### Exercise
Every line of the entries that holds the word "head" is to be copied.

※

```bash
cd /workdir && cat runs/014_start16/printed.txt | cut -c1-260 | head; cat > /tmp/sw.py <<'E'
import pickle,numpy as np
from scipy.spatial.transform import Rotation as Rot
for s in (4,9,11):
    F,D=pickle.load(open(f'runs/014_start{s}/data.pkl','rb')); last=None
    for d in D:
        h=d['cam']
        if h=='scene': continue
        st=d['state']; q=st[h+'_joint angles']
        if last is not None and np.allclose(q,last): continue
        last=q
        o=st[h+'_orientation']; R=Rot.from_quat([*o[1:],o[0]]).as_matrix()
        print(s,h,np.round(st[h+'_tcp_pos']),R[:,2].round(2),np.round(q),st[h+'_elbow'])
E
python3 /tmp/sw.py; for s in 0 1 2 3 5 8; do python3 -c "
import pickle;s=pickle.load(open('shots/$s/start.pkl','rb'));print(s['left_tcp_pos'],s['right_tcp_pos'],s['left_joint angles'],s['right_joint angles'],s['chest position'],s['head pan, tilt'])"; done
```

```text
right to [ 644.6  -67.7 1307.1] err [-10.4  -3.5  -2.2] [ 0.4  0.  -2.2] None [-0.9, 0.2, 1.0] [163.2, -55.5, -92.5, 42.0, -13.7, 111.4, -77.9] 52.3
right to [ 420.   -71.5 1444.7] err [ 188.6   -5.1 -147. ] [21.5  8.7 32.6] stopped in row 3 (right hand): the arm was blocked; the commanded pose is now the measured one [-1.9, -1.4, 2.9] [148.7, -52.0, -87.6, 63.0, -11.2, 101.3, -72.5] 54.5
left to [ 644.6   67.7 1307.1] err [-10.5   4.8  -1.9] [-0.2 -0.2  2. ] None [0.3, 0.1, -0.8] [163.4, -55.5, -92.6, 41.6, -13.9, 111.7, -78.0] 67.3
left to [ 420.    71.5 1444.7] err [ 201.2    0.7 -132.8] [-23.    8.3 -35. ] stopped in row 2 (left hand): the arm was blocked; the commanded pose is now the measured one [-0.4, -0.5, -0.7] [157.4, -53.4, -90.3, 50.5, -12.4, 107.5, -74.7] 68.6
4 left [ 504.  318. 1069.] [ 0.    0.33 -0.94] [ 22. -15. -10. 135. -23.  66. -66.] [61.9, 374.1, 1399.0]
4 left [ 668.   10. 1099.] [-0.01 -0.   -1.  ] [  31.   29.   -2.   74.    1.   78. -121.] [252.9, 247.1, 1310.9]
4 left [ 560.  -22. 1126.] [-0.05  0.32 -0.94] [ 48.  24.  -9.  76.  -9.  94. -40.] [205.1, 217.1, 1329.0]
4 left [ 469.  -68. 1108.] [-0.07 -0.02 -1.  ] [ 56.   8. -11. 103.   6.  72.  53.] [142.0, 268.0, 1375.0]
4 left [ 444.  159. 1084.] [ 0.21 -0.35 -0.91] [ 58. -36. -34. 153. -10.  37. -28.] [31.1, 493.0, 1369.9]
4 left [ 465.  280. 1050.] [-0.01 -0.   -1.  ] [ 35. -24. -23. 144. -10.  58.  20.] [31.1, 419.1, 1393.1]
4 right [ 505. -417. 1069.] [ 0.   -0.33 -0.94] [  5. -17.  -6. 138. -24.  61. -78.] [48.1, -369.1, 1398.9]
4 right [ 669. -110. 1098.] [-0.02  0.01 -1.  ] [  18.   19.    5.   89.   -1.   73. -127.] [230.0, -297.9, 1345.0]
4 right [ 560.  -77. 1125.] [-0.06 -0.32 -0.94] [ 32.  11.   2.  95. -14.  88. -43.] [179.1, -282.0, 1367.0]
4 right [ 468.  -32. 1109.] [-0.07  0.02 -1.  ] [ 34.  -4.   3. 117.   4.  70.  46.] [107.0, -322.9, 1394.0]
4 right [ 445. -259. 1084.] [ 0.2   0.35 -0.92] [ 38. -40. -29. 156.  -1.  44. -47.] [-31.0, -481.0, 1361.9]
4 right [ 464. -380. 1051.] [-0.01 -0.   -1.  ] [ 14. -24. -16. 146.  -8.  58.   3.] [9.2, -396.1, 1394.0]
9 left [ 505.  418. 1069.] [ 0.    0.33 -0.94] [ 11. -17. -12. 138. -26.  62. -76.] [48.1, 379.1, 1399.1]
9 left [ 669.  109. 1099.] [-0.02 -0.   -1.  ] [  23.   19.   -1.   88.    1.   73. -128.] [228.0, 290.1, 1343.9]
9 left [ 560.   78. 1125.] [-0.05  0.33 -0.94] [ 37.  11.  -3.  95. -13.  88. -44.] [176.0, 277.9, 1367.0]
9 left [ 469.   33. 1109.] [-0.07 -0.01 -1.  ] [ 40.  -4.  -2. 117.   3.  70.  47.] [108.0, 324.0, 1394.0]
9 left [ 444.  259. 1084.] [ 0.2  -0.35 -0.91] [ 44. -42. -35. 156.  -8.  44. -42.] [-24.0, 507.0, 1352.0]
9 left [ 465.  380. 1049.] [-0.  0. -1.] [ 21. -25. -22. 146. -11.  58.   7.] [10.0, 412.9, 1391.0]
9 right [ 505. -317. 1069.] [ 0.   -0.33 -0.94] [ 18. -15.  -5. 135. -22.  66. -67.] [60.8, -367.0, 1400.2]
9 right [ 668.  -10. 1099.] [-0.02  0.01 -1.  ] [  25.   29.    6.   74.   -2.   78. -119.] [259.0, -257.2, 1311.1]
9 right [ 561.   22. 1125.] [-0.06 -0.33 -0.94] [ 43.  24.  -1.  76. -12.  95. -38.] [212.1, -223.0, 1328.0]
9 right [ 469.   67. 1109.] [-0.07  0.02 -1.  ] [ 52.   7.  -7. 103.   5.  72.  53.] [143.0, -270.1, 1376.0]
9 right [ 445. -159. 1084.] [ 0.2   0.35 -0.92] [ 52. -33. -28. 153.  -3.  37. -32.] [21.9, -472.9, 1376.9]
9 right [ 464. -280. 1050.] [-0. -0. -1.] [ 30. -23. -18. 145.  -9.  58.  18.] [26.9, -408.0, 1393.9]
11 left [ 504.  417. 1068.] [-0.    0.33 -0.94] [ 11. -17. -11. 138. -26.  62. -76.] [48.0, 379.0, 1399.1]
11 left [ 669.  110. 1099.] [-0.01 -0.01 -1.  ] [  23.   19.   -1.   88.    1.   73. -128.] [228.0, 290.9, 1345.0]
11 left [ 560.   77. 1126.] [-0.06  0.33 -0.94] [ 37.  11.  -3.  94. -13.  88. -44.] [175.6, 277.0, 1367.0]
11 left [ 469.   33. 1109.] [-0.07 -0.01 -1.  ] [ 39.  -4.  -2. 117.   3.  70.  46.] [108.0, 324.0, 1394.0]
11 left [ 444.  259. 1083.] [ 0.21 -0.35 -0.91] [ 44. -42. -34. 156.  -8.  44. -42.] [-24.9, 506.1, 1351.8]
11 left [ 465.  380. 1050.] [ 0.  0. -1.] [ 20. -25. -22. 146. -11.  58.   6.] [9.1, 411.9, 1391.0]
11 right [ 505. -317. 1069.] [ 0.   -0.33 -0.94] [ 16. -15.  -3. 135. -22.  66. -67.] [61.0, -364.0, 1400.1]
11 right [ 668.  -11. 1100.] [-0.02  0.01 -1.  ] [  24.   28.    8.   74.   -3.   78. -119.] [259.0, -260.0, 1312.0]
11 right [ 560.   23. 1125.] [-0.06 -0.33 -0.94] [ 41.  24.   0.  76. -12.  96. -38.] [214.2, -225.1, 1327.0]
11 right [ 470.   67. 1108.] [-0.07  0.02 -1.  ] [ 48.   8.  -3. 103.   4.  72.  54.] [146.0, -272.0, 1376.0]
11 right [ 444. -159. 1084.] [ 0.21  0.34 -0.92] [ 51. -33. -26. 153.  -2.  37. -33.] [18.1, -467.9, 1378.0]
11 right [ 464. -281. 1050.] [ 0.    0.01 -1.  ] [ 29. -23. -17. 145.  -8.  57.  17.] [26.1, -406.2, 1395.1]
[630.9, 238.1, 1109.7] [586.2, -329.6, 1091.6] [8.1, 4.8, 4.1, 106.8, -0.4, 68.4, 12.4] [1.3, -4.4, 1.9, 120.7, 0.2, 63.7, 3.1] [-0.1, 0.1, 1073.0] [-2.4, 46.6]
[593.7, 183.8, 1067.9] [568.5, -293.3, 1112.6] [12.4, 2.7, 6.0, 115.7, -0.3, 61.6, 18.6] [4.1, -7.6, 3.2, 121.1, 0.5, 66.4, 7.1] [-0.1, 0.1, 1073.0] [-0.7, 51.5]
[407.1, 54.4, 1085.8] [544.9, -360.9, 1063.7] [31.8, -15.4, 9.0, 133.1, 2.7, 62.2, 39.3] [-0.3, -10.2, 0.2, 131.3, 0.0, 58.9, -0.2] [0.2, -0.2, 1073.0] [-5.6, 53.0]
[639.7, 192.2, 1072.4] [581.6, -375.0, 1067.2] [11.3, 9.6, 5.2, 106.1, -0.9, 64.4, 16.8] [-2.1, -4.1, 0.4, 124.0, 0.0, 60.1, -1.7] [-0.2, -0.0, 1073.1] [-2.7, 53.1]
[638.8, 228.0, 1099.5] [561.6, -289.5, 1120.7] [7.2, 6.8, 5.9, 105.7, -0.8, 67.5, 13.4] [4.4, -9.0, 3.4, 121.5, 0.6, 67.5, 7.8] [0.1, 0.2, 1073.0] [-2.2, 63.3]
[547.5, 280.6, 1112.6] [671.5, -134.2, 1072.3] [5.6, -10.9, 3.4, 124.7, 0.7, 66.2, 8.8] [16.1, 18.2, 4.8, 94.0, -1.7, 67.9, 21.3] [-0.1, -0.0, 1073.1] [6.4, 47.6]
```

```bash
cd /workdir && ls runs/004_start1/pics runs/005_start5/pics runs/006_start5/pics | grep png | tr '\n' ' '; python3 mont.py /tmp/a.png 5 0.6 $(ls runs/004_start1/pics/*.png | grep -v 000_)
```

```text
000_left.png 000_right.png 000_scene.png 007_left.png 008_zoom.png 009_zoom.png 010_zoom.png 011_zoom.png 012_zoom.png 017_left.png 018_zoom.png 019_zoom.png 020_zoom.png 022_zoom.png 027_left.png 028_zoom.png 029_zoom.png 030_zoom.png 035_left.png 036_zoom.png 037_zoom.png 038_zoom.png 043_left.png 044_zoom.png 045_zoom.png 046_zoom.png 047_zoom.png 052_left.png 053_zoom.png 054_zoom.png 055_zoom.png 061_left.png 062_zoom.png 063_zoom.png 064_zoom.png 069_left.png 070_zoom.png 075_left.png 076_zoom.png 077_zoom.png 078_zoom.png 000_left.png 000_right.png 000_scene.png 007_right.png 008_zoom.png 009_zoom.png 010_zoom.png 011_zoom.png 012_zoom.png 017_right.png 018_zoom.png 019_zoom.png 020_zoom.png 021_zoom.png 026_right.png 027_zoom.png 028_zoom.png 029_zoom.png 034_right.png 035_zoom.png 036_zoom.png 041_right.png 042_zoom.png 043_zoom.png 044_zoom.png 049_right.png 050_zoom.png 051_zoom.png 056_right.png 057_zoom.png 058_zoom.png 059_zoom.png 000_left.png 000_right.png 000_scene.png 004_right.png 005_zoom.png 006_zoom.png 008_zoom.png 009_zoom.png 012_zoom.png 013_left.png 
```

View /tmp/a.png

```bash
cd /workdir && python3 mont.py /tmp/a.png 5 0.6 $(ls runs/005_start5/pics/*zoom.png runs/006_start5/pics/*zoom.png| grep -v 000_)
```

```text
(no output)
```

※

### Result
cd /workdir && cat runs/014_start16/printed.txt | cut -c1-260 | head; cat > /tmp/sw.py <<'E'
import pickle;s=pickle.load(open('shots/$s/start.pkl','rb'));print(s['left_tcp_pos'],s['right_tcp_pos'],s['left_joint angles'],s['right_joint angles'],s['chest position'],s['head pan, tilt'])"; done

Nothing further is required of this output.